Taking that other route at the junction, we pause, just west of Mercuryville – population 2, according to the singed sign – we come to a viewpoint that dramatically illustrates how the fire hopscotched from here to there.


It has been said that the fire behaved in an erratic manner.  From this vantage point, I’d offer to disagree.  It seems the conflagration would race up the side of a ridge on the wings of an upslope wind, and when it got there, with no breeze to push it down over the other side (hot air rises) it died at the top.  Thus, some stands of digger pine and oak were spared.


Some properties, however, were not.  At the junction of Geysers Road and a private lane leading toward Geyser Peak, scorched fence lines and manzanita prove they were on the rails when that freight train of wind came a-blowin’.


As was this propane tank.


A few miles south and west, well outside the path of the fire, a view of the Russian River Valley unfolds.  The becoming-hip village of Geyserville rests just below the line scribed by US 101 on the opposite side of the valley.
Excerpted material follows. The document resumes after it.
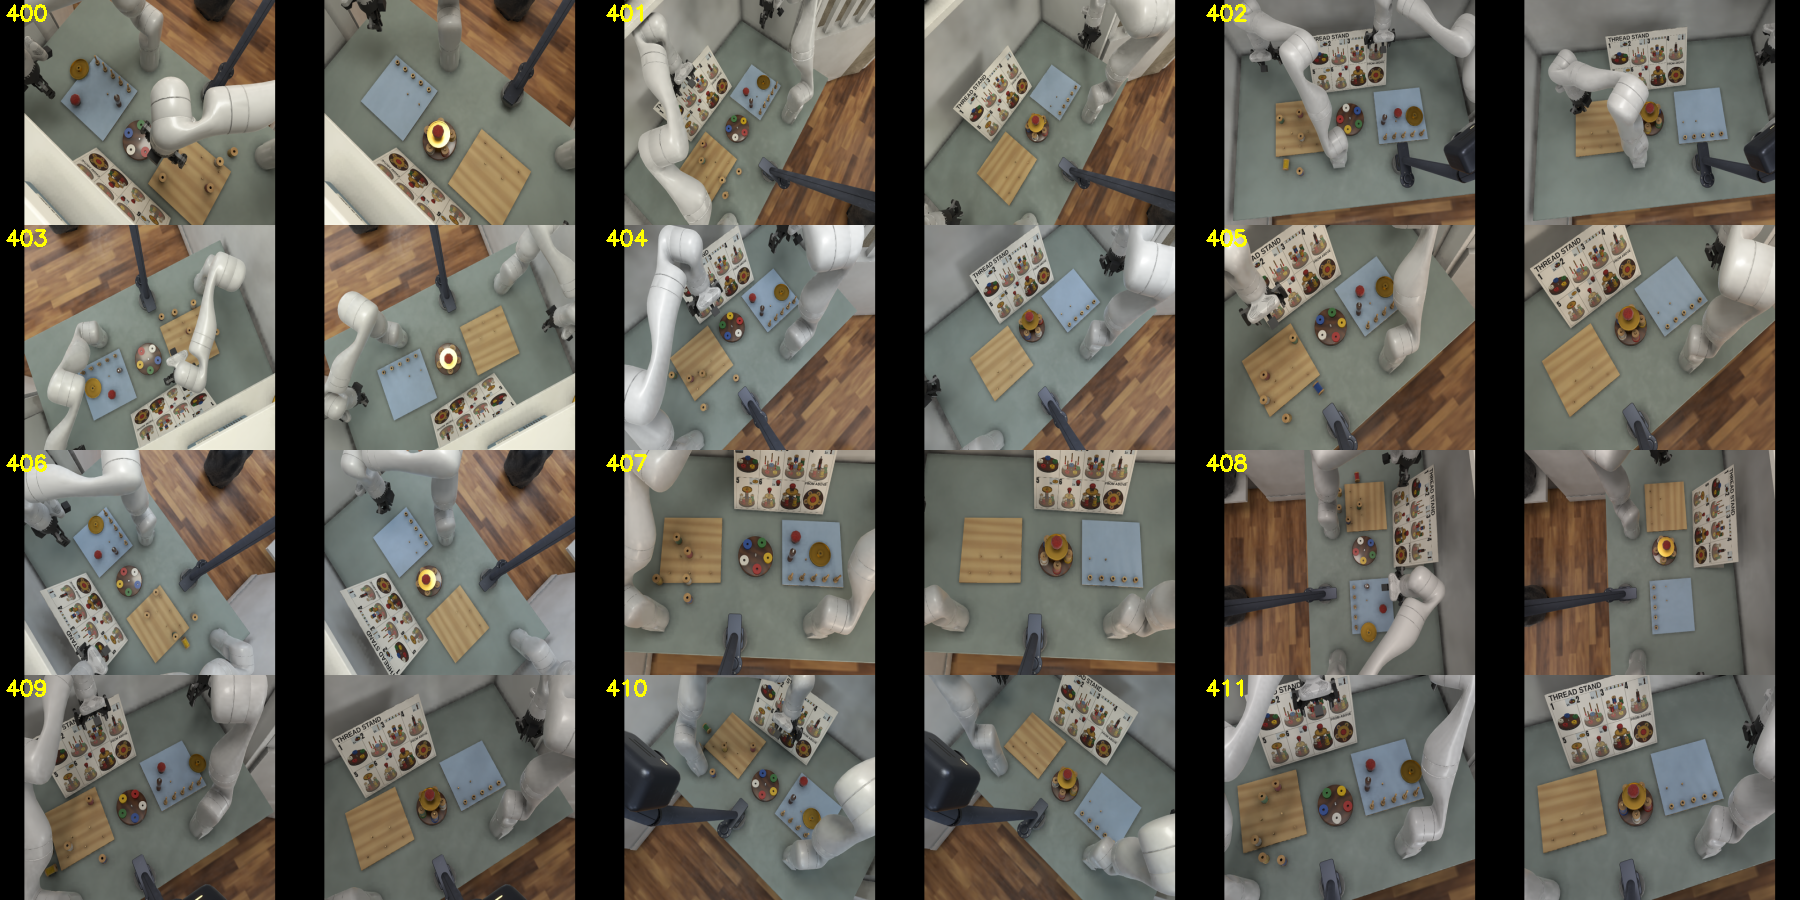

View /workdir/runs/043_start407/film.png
And a quintessential Church of the Open Road shot reveals the route curving out of sight behind a knoll begging the question, “What could be around that next bend?”


Although he was unable to “get” any of the several turkeys or deer he spied from the tinted windows of the Subie, Ed bedded down as soon as we got home and within minutes, his feet were twitching and moving.  A series of little dog-squeaks indicated he may, indeed, have finally been hot on the trail of that game he saw on this adventure.


He’s such a good boy.

o0o

Today’s Route and Notes:  US 101 to Cloverdale.  Exit to South Cloverdale Blvd; north to 1st Street; east, crossing Russian River (nice paved river front walk here) to River Road; left on River Road; continue straight at junction with Geysers Road.  13 miles along Big Sulphur Creek passing junction marked Geysers to the left, Healdsburg (25) to the right.  Two miles to gate.  Return:  Bear left toward Healdsburg at junction.  Follow generally nice pavement (with a few interruptions for washouts) past old Mercuryville, Geyser Peak; wind down the west facing slopes into the Alexander Valley and CA 128 to Healdsburg or Geyserville and US 101.

Hot, dry and rather unpleasant late July through early October.  Beautiful late autumn through early summer.  All area land is private (respect it!) with little access to creeks, but ample pull out for photographs and great views of the distant Russian River Valley(s).

*Edward didn’t find a good place to poop.